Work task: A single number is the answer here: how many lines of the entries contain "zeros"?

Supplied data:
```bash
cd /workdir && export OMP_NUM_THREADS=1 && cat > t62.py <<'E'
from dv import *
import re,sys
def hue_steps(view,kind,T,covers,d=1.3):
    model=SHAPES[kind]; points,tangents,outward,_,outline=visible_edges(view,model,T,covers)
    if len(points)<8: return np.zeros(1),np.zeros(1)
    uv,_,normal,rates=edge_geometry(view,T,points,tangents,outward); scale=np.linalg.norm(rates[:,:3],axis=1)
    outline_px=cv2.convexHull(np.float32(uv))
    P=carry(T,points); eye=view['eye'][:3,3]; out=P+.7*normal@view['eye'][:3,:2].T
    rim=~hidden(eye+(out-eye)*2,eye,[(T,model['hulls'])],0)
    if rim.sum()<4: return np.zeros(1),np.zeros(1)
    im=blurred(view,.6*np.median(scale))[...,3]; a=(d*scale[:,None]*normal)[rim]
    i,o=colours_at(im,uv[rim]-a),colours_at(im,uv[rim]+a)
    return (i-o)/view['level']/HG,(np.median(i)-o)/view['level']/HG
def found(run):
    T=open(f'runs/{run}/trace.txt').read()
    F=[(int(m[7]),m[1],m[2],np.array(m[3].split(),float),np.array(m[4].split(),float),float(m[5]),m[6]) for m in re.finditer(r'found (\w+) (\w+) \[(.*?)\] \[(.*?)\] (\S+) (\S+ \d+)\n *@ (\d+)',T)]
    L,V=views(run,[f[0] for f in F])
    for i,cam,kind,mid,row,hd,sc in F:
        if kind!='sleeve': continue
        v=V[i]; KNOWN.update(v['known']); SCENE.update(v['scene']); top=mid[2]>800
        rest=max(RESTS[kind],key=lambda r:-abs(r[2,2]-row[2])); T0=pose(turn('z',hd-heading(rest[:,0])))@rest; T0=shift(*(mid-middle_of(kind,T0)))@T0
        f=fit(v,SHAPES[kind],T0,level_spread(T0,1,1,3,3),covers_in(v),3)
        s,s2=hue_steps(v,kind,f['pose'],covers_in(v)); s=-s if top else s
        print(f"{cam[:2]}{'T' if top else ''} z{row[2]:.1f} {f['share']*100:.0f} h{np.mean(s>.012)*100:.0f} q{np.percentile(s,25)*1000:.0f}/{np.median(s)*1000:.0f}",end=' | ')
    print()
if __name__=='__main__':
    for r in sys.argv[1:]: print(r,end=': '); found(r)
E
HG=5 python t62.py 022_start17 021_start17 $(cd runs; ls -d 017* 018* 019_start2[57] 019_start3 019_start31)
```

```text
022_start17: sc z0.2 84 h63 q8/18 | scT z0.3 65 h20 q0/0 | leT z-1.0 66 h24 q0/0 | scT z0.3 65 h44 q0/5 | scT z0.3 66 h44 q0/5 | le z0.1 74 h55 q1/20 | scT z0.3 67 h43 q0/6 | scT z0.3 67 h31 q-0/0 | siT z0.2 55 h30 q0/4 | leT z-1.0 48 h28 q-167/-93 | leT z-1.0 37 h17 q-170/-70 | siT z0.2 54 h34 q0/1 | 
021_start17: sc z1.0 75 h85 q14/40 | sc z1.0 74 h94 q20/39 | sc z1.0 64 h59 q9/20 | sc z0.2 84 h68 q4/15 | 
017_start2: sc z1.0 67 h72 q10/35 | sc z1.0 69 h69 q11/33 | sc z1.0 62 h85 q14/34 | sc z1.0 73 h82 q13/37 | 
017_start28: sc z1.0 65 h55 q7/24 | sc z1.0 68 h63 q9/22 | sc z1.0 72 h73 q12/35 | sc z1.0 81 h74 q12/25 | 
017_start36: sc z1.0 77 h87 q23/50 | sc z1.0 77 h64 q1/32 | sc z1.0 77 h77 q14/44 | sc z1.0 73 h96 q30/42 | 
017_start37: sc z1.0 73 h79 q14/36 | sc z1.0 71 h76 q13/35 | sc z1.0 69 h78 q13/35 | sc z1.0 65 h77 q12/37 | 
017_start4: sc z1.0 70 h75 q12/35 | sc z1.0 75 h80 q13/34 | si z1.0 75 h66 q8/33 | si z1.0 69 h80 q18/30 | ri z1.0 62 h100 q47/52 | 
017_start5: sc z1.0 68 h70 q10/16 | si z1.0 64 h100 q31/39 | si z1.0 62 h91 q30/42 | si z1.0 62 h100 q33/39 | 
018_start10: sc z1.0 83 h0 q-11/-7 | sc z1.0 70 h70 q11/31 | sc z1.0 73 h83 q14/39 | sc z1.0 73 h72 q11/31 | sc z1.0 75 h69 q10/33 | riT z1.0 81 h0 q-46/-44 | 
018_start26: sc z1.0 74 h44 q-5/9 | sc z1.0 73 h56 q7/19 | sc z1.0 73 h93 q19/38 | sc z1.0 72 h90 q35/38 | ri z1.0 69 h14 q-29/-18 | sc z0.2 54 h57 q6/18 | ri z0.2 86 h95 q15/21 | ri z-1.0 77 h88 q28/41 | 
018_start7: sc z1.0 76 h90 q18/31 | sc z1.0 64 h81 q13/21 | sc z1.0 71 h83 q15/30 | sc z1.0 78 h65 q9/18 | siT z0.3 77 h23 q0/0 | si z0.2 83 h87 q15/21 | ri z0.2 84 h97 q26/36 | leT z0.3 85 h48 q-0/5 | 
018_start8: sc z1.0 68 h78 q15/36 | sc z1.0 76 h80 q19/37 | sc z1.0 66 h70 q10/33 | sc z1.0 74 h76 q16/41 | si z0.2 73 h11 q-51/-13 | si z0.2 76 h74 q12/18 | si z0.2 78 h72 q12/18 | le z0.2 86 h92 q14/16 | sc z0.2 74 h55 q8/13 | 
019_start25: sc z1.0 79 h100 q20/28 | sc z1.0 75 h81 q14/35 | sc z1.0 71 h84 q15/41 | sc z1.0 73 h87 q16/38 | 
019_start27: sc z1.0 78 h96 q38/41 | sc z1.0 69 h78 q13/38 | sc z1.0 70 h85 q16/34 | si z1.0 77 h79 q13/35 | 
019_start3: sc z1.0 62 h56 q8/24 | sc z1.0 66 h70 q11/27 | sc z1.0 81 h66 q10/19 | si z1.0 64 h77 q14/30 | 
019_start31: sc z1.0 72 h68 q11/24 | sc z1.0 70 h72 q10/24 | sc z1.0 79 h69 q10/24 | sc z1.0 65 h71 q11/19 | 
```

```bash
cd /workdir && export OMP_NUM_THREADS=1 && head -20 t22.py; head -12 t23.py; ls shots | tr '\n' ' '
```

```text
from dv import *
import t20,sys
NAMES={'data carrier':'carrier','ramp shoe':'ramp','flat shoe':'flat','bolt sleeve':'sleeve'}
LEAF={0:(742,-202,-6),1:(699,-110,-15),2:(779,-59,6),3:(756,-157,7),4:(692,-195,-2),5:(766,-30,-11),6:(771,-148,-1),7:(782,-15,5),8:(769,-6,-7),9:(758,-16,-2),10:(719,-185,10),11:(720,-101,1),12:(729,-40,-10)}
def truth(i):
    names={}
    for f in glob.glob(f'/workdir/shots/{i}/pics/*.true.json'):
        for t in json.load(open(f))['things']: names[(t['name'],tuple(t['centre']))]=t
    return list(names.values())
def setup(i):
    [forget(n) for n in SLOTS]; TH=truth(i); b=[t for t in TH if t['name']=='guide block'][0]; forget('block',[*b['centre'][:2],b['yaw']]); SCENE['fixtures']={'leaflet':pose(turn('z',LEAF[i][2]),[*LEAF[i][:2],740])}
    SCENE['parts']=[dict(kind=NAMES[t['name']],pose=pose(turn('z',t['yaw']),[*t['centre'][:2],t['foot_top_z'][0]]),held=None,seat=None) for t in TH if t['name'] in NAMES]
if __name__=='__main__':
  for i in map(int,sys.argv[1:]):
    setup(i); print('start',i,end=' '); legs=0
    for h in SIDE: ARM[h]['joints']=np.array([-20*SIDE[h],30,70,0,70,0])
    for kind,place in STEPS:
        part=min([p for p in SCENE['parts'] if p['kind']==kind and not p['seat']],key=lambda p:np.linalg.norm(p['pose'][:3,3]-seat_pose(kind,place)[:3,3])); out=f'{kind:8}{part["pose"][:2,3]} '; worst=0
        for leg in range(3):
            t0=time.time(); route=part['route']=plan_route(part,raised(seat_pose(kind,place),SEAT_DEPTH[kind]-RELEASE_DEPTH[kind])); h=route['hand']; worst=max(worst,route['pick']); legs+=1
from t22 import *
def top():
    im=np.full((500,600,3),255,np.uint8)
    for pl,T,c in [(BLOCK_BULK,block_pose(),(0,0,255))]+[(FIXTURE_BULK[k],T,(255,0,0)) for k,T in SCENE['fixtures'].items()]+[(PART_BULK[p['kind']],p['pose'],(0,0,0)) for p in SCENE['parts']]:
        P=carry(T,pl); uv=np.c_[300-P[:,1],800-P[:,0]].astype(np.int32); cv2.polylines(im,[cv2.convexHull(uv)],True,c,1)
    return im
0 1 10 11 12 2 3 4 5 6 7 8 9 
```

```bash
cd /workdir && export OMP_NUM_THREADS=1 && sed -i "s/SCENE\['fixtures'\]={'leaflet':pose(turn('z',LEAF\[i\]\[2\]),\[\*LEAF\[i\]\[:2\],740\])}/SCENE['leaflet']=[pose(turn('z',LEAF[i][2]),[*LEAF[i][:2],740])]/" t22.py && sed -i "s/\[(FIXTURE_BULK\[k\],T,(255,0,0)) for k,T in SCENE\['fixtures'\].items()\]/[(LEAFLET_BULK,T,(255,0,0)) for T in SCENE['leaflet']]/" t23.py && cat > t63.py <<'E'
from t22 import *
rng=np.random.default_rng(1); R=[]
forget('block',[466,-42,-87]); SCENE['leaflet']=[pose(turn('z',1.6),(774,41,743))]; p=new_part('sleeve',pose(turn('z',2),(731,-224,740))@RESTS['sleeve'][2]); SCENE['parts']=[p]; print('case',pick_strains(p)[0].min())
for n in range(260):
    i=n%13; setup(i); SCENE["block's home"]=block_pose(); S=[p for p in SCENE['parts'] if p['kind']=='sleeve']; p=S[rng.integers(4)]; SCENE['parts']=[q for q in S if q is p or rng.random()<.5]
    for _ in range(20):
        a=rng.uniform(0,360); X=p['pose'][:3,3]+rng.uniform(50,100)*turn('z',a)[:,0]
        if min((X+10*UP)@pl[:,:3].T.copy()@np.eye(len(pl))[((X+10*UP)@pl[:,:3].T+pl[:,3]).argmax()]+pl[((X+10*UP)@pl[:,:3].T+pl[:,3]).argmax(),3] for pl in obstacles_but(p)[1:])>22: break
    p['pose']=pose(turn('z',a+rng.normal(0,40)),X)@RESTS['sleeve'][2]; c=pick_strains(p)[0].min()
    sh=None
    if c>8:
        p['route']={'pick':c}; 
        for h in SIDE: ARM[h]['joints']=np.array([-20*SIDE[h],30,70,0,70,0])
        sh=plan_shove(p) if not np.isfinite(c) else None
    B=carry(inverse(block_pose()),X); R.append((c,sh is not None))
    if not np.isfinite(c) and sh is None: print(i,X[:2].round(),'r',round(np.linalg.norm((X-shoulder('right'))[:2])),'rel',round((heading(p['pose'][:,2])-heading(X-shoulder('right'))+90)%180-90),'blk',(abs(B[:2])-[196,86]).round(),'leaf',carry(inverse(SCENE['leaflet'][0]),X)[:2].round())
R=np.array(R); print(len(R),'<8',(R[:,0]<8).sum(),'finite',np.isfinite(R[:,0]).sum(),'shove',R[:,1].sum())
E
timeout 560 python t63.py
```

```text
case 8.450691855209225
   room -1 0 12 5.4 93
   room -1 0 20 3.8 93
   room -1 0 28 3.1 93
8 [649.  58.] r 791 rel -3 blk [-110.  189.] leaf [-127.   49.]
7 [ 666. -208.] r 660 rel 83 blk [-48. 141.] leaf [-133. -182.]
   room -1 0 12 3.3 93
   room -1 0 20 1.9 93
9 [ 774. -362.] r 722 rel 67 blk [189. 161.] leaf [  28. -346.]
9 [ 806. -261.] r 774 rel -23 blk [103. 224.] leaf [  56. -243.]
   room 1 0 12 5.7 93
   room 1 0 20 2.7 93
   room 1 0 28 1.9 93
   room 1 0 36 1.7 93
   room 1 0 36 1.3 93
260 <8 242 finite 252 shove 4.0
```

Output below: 2